Silverstone, le circuit historique devenu iconique

Bâti sur un plateau, le circuit de Silverstone n’est pas situé dans un cadre qui charme par sa beauté exceptionnelle. Ce que l’on remarque le plus dans ce coin du Northamptonshire, c’est la météo. Elle offre régulièrement aux spectateurs et aux pilotes un récital, celui des quatre saisons qui peuvent se succéder en un seul après-midi. Passer de la canicule à la tempête de pluie en quelques minutes y est fréquent. Pourtant, Silverstone est attachant.

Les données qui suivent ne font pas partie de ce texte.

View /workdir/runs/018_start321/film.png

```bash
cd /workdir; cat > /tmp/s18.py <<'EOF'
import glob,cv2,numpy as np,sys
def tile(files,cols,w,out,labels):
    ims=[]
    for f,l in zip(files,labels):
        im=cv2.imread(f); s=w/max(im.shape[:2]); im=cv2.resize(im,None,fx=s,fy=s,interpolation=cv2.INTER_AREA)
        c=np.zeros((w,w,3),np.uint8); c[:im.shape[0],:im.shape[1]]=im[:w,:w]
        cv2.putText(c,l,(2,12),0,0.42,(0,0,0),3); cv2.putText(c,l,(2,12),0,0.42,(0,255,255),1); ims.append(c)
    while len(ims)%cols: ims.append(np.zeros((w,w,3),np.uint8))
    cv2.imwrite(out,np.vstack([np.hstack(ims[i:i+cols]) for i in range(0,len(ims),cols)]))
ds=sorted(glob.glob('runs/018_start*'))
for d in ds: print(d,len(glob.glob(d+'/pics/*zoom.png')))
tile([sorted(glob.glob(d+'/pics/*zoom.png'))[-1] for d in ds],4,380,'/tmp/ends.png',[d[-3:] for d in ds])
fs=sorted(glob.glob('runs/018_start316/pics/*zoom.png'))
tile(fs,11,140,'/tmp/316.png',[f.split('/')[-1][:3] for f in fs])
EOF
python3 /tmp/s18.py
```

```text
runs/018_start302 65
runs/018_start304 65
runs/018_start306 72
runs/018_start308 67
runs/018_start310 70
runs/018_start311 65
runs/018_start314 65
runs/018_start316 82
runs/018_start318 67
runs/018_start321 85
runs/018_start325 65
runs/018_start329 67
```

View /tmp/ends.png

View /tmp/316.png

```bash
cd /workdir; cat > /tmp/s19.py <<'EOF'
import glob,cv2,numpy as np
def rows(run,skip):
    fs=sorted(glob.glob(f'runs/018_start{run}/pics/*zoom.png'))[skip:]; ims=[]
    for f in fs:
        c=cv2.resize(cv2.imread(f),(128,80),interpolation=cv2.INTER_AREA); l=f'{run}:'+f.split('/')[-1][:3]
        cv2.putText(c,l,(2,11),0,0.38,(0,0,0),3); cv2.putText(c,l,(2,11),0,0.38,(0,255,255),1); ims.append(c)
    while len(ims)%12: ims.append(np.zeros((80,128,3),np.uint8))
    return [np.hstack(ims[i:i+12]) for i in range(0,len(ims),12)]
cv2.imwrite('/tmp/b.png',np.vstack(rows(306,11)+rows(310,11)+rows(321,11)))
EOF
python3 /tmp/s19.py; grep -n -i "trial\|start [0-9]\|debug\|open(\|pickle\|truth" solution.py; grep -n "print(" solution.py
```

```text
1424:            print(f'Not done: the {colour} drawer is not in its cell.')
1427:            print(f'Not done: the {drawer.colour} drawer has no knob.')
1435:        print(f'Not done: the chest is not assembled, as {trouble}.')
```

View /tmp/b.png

D’un aérodrome à un circuit ultra-moderne

Comme beaucoup de circuits anglais, Silverstone était à l’origine un aérodrome. À la fin de la Seconde Guerre mondiale, les deux autres circuits anglais alors en service - Donington Park et Brooklands – n’étaient plus praticables, en partie détruits.

Le Royal Automobile Club se jette alors sur la piste et organise ainsi le Grand Prix de Grande-Bretagne dès 1948. Puis Silverstone accueille le tout premier Grand Prix de F1 organisé dans le cadre du nouveau Championnat du Monde en 1950. Un événement remporté par Giuseppe Farina sur Alfa Romeo.

Les évolutions du « Home of (British) motorsport »

Le tracé évolue grandement entre 1948 et 1950, notamment pour résoudre un (gros) problème : les concurrents se croisaient pendant la course, la piste présentant une intersection. En 1951, le British Racing Drivers Club (BRDC) prend les commandes et émerge alors le tracé dans sa forme actuelle ou presque.

D’années en années, le circuit évolue. Accueillant la F1 en alternance avec Aintree et Brands Hatch, Silverstone se dote de nouveaux stands en 1971. Puis le circuit s’adapte à la course à la vitesse des années qui suivent. Un virage est créé avant Woodcote en 1987 pour casser la vitesse des monoplaces (notamment), qui atteignent des chiffres dingues.

L’évolution majeure la plus récente remonte à 2010. Silverstone a conservé son âme, mais la dynamique du tracé a été revue. Le complexe des stands et le paddock a été déplacé, et un ensemble de nouveaux virages érigé.

Un circuit mythique, où chaque virage a son nom

Les circuits les plus modernes utilisés en F1 – souvent issus de l’imagination de l’architecte Hermann Tilke – sont composés de virages, parfois uniquement numérotés. Ce n’est pas le cas à Silverstone. Tout comme à Monaco, Spa-Francorchamps et Monza - autres tracés historiques encore au calendrier – les connaisseurs égrainent le nom de chaque virage. Abbey, Farm, Copse, Stowe…

N’oublions pas l’enchaînement Maggotts-Becketts-Chapel. Une épreuve, un passage impressionnant qui, à l’image de la section du virage Porsche du Circuit des 24 Heures du Mans, est un juge de paix pour tester la stabilité et l’aisance d’une voiture.

Preuve de l’intérêt du public et de l’attachement des fans, Silverstone est l'un des Grand Prix les plus fréquentés du calendrier actuel de la Formule 1. Le nombre de spectateurs le jour de la course dépasse les 140 000 visiteurs. Déjà, en 1948, 100 000 spectateurs étaient là selon les récits de l’époque.

Aujourd’hui, Silverstone reçoit tous les types de compétition : auto (F1, endurance, tourisme) mais aussi moto (Superbike, MotoGP). Le circuit ambassadeur de l’Angleterre par excellence.